Updated June 2021
Figure S5.7 shows marketable gas demand within Alberta by sector and gas available for removal.
Demand for natural gas within Alberta declined about 2 per cent from 2019, accounting for 59 per cent of marketable production volumes, or 168.9 million cubic metres per day 106 m3/d (6 billion cubic feet per day [Bcf/d]). This is the largest annual decline in total gas demand since 2001 and highlights the impact of the COVID-19 pandemic on economic activity and energy use in the province.
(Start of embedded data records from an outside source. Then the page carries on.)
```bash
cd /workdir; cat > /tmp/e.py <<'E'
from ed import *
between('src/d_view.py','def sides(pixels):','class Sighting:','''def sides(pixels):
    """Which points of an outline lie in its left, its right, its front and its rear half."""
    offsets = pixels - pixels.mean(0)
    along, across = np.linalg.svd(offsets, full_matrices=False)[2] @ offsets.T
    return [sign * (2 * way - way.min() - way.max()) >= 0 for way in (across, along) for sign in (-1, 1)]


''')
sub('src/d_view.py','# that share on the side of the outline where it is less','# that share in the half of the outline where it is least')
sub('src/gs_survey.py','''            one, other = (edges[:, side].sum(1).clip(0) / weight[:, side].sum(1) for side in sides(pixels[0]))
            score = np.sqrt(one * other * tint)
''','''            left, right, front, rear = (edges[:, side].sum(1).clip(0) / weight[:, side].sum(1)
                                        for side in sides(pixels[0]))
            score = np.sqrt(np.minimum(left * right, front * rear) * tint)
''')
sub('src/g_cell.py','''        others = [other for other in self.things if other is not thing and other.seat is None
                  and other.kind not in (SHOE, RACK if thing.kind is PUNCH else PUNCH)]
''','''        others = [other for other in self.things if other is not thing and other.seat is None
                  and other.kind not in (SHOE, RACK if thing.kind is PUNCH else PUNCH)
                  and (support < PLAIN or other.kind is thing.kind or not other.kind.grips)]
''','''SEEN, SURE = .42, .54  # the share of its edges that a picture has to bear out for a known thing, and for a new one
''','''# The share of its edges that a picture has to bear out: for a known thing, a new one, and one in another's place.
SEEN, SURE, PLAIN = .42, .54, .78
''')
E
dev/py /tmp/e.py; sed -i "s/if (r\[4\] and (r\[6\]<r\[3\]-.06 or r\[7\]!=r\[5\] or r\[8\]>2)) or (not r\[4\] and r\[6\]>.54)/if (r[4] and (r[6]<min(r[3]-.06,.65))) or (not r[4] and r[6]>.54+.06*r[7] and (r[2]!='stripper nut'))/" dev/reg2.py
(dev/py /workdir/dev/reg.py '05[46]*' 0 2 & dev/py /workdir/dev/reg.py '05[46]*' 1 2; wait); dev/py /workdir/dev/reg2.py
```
Natural gas demand decreased across most sectors except for the residential and industrial sectors, excluding oil sands and petrochemical facilities. Demand was significantly lower across the electricity generation and oil sands sectors. The decrease in oil sands sector was driven by a decline in bitumen production, a trend that hasn’t occurred since 2008.
Forecast for 2021 to 2030
Total domestic demand for natural gas in Alberta is estimated to reach 223.2 106 m3/d (7.9 Bcf/d) by 2030. Growing at 2 per cent annually, this represents a slowdown relative to the previous decade when demand increased about 3.4 per cent per year.
By end-use sector, gas demand is anticipated to grow over the forecast as follows:
- Electricity generation is expected to account for almost 50 per cent of the increase in gas use in the province to 2030. This is driven by a forecasted increase in cogeneration at oil sands facilities as well as by coal-to-gas conversions in the power generating sector.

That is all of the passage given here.